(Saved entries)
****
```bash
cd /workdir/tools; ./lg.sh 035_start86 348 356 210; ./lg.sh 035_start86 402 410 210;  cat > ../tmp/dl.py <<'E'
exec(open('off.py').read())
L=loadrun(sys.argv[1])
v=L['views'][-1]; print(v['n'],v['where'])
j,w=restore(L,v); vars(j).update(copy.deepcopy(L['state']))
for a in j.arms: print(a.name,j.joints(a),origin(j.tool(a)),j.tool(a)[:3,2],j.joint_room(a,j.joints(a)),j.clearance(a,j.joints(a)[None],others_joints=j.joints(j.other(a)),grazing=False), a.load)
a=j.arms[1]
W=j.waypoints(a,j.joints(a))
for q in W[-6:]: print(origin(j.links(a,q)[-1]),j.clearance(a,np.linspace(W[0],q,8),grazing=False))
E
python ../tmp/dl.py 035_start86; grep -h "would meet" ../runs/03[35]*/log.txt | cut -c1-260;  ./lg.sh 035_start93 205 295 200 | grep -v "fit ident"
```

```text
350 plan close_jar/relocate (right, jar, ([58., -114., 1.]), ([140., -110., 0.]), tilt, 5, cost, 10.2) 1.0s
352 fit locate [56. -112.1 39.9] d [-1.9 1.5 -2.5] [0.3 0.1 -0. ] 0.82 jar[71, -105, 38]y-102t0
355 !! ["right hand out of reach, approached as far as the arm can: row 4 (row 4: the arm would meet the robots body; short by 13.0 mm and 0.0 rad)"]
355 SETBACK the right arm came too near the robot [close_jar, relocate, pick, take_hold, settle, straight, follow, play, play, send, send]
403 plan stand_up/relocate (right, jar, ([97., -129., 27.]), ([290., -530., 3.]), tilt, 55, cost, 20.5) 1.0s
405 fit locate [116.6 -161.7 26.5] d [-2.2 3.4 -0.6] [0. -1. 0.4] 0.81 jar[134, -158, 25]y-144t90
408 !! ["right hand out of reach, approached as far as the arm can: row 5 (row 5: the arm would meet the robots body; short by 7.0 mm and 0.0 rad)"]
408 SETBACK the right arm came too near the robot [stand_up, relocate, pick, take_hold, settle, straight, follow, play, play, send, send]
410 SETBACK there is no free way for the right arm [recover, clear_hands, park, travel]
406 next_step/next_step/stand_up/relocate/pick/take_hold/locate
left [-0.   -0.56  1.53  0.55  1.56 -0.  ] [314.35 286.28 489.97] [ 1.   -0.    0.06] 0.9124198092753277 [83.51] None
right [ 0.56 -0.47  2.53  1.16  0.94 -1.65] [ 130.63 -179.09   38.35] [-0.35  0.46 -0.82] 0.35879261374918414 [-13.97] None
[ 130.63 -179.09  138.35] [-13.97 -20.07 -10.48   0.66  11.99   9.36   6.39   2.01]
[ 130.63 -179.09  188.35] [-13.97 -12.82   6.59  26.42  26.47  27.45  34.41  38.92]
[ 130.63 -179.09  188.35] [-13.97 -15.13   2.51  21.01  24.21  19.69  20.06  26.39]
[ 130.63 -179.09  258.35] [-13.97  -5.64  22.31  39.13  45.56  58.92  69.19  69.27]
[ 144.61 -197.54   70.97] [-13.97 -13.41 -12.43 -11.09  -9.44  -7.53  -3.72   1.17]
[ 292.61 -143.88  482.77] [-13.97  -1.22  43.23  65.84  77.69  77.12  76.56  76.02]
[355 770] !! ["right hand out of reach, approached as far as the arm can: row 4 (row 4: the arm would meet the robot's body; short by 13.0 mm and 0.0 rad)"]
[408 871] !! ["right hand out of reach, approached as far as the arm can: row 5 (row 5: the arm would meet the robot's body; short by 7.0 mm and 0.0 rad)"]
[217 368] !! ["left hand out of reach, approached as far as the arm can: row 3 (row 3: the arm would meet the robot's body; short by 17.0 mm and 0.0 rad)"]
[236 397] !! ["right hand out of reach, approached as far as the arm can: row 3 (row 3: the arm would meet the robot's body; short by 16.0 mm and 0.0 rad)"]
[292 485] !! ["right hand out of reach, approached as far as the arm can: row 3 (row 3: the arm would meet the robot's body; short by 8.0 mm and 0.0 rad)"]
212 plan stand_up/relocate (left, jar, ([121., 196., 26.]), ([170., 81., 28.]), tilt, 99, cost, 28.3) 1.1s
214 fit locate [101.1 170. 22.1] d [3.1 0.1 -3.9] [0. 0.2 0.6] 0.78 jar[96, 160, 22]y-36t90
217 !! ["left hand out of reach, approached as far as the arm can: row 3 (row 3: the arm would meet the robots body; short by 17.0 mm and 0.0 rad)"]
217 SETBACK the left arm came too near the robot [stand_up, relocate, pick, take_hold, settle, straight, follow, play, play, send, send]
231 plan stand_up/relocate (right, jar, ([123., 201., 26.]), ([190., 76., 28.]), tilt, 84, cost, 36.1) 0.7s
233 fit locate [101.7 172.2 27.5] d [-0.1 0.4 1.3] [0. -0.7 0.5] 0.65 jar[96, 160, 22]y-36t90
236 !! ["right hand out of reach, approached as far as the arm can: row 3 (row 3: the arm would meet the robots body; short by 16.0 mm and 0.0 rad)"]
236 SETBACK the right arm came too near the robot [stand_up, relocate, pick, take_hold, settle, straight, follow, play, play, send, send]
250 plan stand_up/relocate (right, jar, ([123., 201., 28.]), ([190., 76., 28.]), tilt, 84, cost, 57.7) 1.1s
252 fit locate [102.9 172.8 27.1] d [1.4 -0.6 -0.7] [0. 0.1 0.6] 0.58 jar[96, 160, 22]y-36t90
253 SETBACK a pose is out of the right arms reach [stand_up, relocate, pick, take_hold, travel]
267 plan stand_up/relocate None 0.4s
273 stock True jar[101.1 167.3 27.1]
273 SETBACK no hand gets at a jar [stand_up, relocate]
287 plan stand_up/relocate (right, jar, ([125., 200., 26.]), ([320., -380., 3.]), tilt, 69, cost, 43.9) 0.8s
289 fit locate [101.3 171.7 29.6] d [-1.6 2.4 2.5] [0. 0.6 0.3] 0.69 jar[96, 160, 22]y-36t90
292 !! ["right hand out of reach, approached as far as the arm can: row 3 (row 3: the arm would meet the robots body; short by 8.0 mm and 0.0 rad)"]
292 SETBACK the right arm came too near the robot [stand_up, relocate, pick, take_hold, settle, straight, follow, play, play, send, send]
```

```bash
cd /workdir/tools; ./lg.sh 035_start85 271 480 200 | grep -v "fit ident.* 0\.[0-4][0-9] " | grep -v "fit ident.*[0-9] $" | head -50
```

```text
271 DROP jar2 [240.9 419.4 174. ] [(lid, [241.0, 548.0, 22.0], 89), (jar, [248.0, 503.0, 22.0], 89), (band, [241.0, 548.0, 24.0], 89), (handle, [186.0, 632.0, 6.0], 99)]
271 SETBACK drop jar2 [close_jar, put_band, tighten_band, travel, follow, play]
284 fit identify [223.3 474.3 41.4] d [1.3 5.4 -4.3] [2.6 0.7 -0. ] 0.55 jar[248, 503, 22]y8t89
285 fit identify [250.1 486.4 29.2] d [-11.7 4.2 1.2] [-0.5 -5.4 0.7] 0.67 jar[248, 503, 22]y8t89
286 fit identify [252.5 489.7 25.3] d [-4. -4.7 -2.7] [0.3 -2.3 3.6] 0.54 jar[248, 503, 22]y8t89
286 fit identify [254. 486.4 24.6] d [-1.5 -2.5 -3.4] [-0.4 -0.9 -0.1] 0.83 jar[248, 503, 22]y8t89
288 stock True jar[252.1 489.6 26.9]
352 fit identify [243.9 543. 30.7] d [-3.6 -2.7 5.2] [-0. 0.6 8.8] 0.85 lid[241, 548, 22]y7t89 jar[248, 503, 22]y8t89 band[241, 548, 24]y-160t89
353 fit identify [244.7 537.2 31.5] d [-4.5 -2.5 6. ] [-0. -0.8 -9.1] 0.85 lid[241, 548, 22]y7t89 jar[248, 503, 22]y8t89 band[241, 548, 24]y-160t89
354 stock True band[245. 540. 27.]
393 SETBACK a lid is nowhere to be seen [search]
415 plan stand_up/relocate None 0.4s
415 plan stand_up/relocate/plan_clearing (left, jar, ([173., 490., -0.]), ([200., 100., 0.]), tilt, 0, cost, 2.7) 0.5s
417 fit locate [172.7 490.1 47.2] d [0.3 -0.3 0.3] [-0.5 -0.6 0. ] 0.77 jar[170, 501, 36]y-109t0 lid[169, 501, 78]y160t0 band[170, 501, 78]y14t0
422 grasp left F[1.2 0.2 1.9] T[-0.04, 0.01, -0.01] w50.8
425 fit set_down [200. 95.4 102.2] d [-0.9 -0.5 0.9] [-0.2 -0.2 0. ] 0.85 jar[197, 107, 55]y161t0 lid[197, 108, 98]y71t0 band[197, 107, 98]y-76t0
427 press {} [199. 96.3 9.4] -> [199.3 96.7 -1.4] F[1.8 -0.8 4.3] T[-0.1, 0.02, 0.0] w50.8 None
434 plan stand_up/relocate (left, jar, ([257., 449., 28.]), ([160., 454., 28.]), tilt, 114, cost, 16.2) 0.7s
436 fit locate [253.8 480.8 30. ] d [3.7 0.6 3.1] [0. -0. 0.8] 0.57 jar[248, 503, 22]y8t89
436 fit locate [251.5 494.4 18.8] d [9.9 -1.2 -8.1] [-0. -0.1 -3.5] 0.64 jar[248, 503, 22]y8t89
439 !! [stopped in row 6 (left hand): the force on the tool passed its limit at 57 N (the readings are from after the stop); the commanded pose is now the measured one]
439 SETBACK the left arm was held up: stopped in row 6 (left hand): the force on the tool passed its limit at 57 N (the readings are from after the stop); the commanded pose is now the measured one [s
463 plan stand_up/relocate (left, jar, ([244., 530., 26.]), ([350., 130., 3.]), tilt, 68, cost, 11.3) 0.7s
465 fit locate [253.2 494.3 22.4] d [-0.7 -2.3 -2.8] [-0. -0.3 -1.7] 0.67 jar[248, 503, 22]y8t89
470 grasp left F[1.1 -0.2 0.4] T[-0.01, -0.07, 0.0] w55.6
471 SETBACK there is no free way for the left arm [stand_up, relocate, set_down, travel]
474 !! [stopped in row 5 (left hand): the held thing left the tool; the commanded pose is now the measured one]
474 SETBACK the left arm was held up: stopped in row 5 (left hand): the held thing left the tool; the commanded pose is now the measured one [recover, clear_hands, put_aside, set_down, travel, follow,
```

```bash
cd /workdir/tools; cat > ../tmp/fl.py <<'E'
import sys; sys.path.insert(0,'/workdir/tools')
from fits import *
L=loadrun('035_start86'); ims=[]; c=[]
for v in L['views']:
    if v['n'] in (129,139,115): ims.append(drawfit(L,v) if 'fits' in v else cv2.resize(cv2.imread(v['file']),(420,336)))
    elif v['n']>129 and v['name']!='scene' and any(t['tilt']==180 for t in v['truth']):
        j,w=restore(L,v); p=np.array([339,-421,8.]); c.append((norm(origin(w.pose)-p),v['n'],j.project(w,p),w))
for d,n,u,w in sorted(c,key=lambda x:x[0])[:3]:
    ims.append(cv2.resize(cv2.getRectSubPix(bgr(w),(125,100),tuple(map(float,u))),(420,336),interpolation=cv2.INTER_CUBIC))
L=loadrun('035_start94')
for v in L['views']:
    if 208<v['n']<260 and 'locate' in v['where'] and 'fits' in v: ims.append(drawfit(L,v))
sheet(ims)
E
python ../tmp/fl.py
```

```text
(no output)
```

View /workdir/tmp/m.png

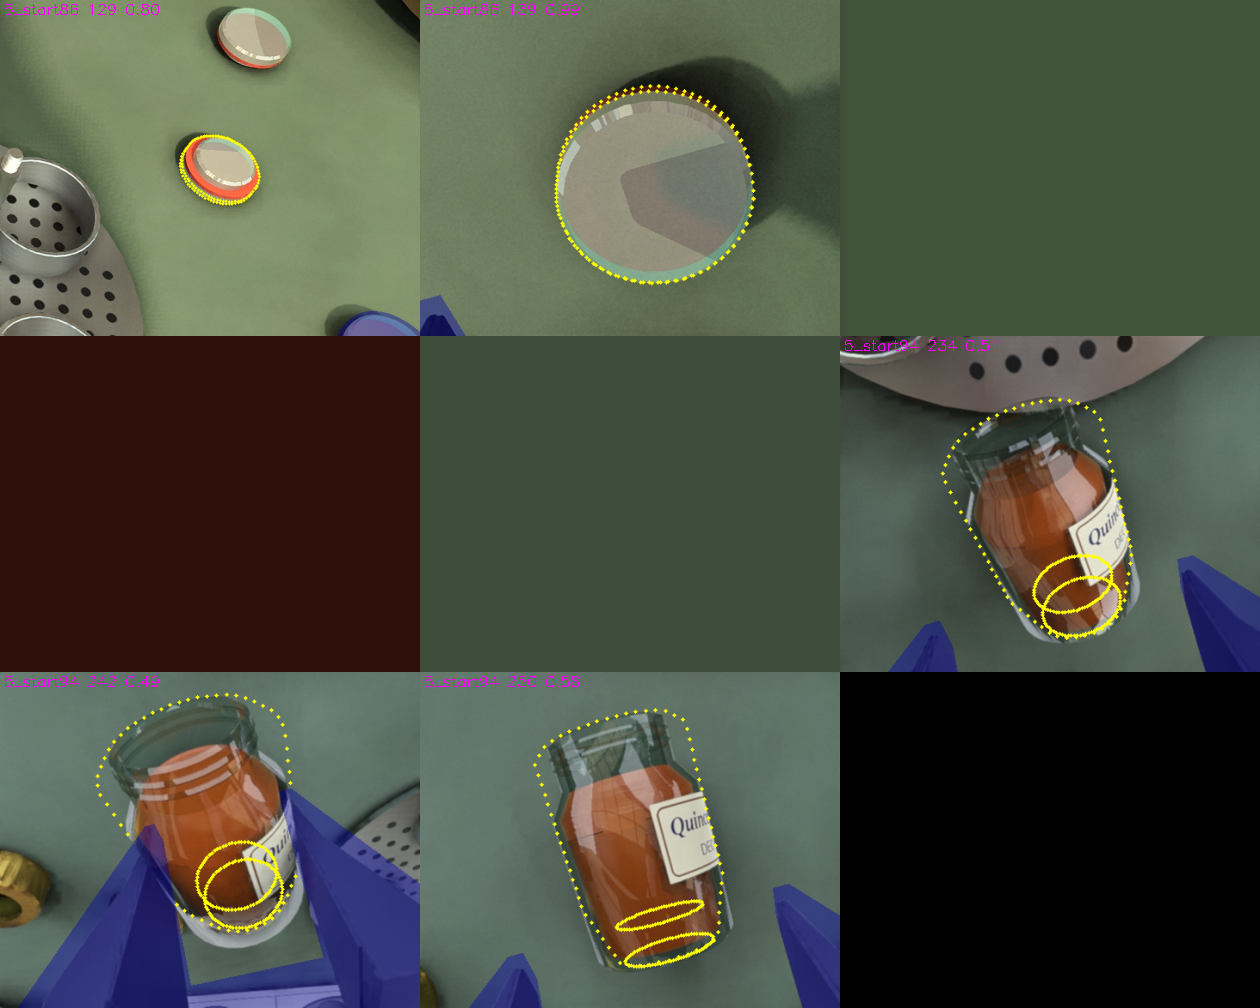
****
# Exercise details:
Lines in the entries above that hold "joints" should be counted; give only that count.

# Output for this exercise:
2